Does he even realize he has a problem? Anger problem or other things?
You need tot set him straight and tell him not to talk to you like that. Why did he marry you if all these things annoyed him? If my husband spoke to me like that he would be looking somewhere else to live.
WOW! Here is my take on the situation. Your husband is a control freak. It may be that he has OCD or just a personality quirk, but I would bet that the reason you are feeling uncomfortable is because you know it is not true!
No one deserves to be treated with the level of disrespect he is affording you. If he will not go to counseling with you, go by yourself, until you can stick up for you! You are obviously devoted to your spouse and your kids and are making an effort to make him comfortable and happy - he needs to do the same for you. Next time he complains about the way you eat, tell him he is more than welcome to take his plate into the other room. Doesn't like the way you do dishes? He is welcome to do them himself.
My husband used to be far more controlling than he is now - never to the degree of yours, but he used to "comment" on everything I did in the guise of helping me. When I became a stronger person, I learned to say, "What does it matter to you how I do a task as long as the task is accomplished and the end result is satisfactory?" (say what you mean but don't say it mean) When I treated MYSELF with more respect so did he.
Maybe he is scaring you with his anger, or maybe he is browbeating you and making you feel like you are worthless or incompetent.
You have to determine whether his behavior is abusive, or whether it is normal treatment that you are just having a big reaction to. Also it would be good to know whether he is frustrated about something that keeps happening over and over, or whether he is going off on you for a variety of different things. Having some examples would help.
He sounds like a jerk to me. Name calling is never ok to do, no matter how mad you get. If he is making you feel useless and that nothing you do is good enough, then maybe this is not the marriage for you. If he is taking advantage of you, then he needs to be put in his place. You sound a little subservient, are you one of those woman who say "yes, honey, right away". Because if you let a man walk all over you, then that's exactly what he is going to do. Stand up for yourself!!! Tell him to F*%# OFF!!! Your the mother of his children, and you deserve respect. He's picking petty things to get mad at you about, sounds like he is not happy with his life.......watch out of signs of cheating.

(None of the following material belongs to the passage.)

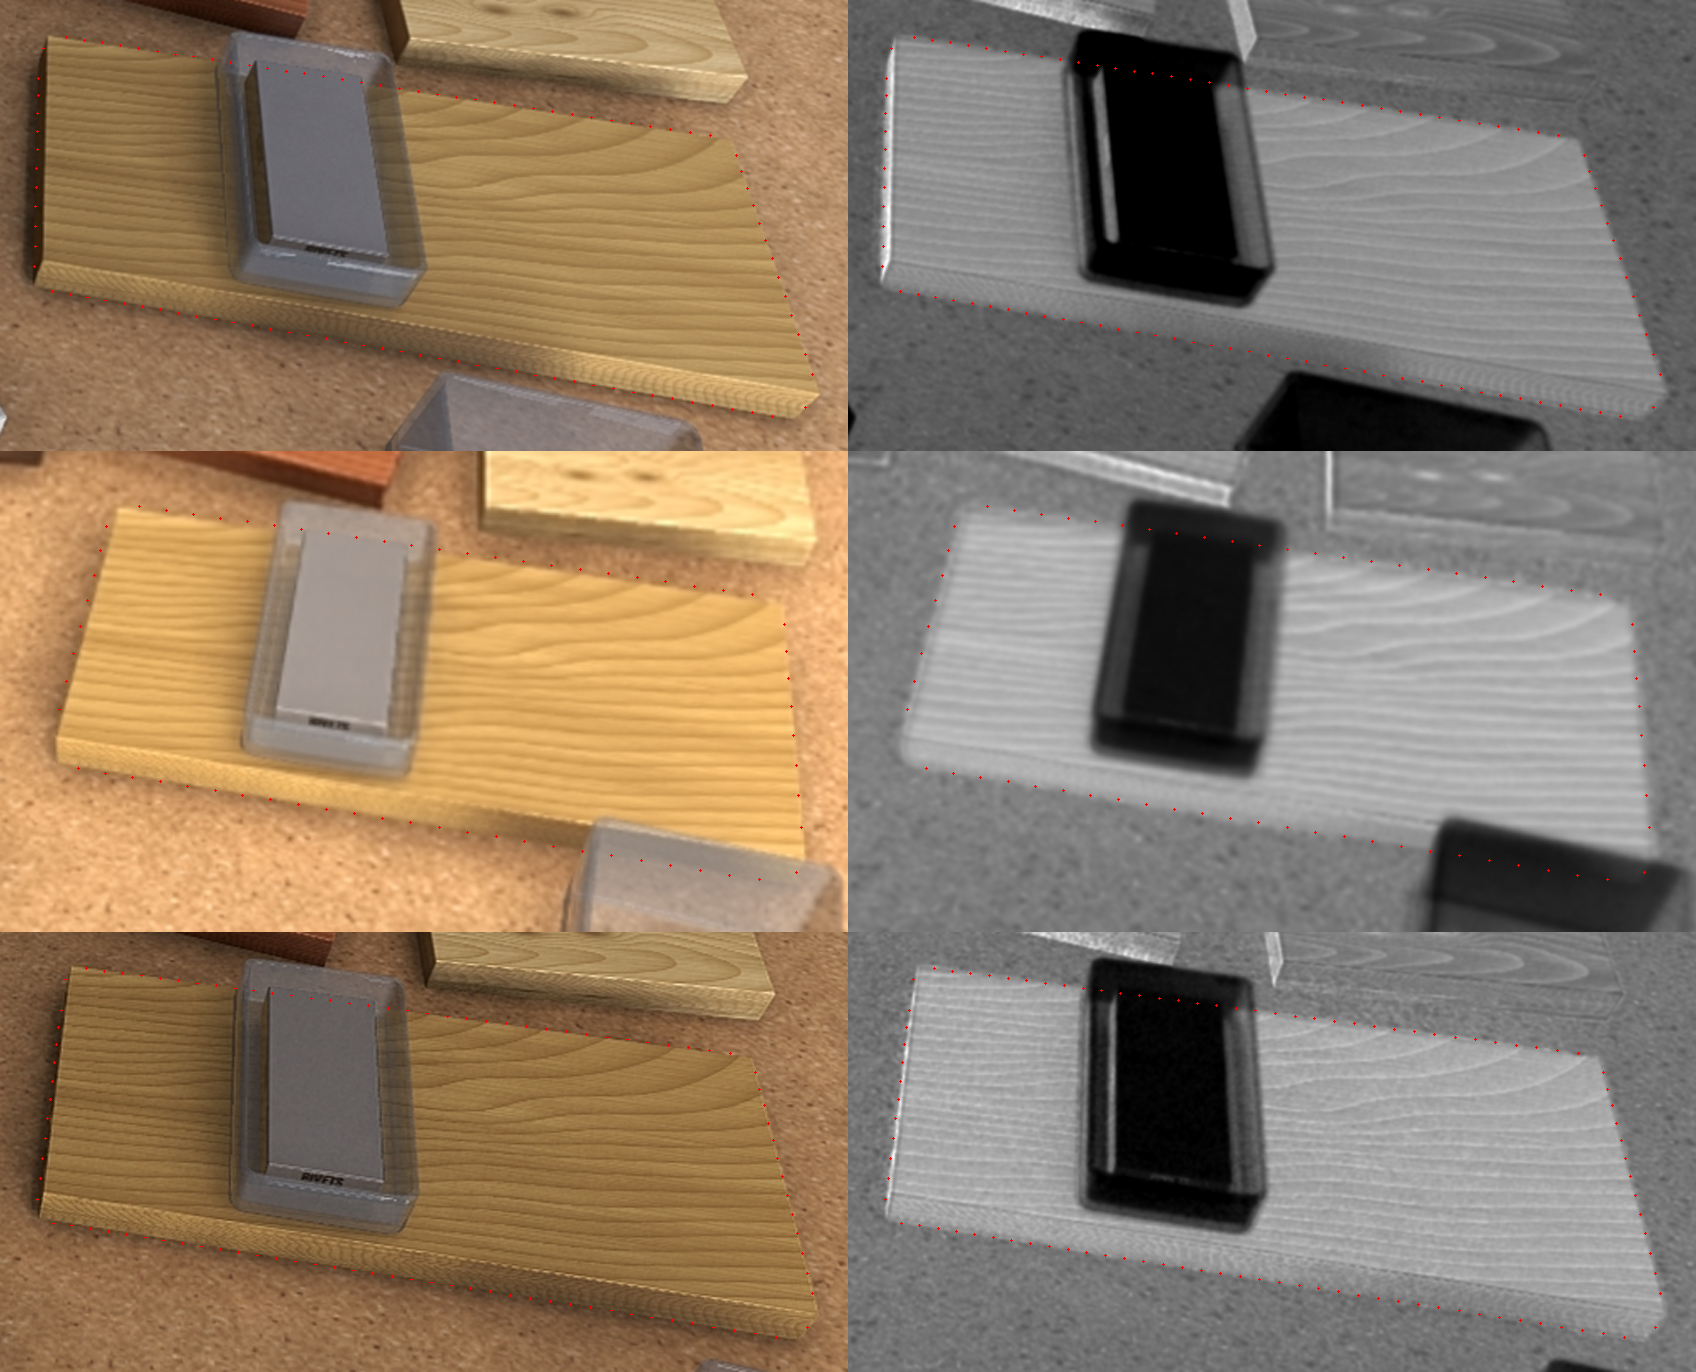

I'm sorry you are dealing with this. Just do whats right, and stop letting him be mean to you. Maybe give him a taste of his own medicine. As far as counseling goes, doesn't sound like he is the type to do that, so, if he doesn't start being nicer to you , then leave him. And tell him that's what's going to happen if he doesn't love you anymore. Actions speak louder then words. Good luck!
Can you define "furious?" I know my hubby gets "annoyed" at things that are "small" to me like my "piles of stuff." In the art of marital compromise I try and maintain them. In turn I ask him to step up on his recycling as that is "small" to him but "big" to me.
I get concerned at the term "furious" so if you could elaborate that would be helpful.